The 10 years that the case took to come to anything like fruition is conveyed largely by Marina’s changing hairstyle and Anatoly’s shift from small boy to young man, towering over his mother. The police investigation is shown to be dogged and determined, but hampered by higher-ups, concerned about international relations. Russia’s refusal to extradite Lugovoy and Kovtun creates its own dead end, until the only option is for Marina, and her barrister Ben Emerson (Stephen Campbell Moore), to go it alone.

We all know what happened in what might be called the end. On January 21, 2016, a 328 page report was published, and Theresa May, then Home Secretary, gave a statement to parliament confirming the inquiry’s findings that Litvinenko was “deliberately poisoned by Andrey Lugovoy and Dmitri Kovtun” and that they were very likely acting under the direction of the FSB, with the knowledge of President Putin. As if, by then, any of us thought otherwise.

It’s the details that keep you watching – Sacha’s touching faith in the British police and state (to be fair, the comparison is pretty stark). The description of polonium 210 as “commonly accepted to be the most dangerous substance known to man”. Two police protection officers pouring their tea straight down the sink as soon as Marina, who has been taken with Anatoly to a safe house owned by family friend Boris Berezovsky, leaves the room.

What sticks with you is the perpetrators’ casual disregard for human life. This was, as Kay has said, essentially a chemical attack on a British high street. They left traces of polonium 210 at an Itsu, in a hotel toilet, in a sodding restaurant teapot, to be used again and again and again. A substance that can kill a man if he ingests an amount equivalent to less than a grain of sand.
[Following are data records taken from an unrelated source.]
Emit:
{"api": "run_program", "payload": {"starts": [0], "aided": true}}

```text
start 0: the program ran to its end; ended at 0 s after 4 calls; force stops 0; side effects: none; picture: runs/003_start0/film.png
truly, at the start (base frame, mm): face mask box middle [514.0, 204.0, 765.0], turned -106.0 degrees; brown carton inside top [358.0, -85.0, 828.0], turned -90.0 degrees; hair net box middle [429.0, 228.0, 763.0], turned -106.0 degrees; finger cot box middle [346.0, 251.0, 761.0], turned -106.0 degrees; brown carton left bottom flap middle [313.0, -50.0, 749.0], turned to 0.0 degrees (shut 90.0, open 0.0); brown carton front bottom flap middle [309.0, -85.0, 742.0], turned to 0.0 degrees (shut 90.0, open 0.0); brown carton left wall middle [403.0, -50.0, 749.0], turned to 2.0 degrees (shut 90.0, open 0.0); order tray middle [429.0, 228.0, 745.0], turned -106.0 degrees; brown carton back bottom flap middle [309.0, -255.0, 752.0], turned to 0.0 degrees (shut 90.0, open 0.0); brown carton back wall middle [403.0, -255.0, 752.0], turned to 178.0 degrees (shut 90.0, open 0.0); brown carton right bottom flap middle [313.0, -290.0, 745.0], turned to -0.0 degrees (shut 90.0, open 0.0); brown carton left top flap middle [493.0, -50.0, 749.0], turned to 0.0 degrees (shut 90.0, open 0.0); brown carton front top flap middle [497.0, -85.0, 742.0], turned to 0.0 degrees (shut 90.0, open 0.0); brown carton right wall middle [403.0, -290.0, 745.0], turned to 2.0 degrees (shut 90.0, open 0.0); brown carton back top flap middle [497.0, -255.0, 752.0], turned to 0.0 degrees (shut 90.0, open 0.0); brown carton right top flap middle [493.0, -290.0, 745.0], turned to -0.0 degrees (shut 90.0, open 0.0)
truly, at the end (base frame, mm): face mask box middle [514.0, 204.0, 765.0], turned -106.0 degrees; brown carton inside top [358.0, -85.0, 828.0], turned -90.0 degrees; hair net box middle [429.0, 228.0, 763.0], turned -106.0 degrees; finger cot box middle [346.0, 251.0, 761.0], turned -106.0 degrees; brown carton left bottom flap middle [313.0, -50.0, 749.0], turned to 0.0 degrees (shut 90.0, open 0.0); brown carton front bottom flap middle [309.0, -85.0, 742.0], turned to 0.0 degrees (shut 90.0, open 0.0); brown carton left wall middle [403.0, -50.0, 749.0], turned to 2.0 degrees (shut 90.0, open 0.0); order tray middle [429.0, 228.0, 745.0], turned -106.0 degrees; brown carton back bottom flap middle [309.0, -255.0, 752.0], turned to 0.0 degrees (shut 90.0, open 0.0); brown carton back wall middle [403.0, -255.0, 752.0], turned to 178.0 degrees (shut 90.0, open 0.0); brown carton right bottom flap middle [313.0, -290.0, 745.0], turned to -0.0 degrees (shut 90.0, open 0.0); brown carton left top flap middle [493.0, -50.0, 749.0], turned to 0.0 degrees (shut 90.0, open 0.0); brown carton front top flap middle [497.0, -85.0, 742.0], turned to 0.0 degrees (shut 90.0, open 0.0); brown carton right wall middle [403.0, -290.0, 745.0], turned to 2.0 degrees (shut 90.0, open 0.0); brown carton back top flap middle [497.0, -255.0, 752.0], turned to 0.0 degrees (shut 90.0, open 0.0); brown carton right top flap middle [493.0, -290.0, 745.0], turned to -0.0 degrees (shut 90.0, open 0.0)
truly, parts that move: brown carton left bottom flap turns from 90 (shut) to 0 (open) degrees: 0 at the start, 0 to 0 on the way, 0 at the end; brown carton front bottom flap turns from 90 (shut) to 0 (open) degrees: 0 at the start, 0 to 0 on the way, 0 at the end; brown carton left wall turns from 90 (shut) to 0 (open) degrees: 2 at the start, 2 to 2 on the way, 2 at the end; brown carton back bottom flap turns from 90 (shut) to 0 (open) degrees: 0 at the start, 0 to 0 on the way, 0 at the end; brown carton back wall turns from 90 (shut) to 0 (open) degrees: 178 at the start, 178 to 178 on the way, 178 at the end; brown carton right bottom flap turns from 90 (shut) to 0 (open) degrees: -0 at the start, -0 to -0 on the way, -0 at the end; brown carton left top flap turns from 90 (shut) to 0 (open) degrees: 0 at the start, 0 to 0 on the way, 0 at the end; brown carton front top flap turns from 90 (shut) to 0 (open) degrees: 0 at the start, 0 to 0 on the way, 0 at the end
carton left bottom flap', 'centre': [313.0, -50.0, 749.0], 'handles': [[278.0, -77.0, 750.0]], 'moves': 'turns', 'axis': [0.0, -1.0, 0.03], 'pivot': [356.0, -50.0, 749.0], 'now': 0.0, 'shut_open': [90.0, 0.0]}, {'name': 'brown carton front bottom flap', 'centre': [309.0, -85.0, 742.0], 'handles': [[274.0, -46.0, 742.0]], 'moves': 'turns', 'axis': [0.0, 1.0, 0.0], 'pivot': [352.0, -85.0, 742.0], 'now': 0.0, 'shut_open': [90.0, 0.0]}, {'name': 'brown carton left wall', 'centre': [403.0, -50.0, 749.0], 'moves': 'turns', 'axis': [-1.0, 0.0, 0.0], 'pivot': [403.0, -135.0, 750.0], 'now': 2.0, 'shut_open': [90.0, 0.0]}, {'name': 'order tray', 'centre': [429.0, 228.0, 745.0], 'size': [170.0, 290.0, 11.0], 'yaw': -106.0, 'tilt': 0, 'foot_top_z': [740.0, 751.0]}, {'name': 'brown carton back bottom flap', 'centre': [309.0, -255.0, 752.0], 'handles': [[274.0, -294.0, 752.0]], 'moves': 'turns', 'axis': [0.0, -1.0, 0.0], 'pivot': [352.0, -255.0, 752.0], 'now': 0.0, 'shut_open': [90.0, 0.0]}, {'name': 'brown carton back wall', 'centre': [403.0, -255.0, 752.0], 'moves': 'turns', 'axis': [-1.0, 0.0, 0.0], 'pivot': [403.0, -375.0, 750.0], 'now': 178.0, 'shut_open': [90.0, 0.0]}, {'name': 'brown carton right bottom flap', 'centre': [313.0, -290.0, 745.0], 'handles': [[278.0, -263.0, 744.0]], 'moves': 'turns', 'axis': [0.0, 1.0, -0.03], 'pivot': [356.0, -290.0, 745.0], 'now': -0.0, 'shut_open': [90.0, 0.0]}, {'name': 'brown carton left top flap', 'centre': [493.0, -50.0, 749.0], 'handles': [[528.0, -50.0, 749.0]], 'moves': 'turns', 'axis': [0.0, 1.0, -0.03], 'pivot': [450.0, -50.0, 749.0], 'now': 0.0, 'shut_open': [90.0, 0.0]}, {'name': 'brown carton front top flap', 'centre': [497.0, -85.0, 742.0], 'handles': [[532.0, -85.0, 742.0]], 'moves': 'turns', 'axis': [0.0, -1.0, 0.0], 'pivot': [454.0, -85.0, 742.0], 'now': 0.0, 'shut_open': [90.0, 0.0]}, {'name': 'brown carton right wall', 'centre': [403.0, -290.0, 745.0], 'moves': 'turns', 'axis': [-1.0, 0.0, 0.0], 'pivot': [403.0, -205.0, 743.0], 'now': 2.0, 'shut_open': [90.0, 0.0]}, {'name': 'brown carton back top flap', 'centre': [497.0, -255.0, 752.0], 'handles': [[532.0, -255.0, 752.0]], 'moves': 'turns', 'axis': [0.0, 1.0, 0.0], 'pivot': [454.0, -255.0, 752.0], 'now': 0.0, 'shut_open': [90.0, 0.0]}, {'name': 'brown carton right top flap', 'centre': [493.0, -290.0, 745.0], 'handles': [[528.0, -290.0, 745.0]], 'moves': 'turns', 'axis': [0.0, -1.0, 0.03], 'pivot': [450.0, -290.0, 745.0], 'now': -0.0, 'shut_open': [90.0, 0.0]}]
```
A doctor, part of the hazmat-suited team (they look like Teletubby dinosaurs) that performs “the most dangerous post-mortem ever undertaken in the western world”, tells Timmons “You’ll need a lead coffin, is the other thing.”

“All organs suffered severe atrophy,” he continues, explaining his findings, “resulting in an almost total state of internal... you know.”

“...No,” says Timmons.

“Well... sludge,” comes the reply.

Jesus. I can’t stop thinking about it.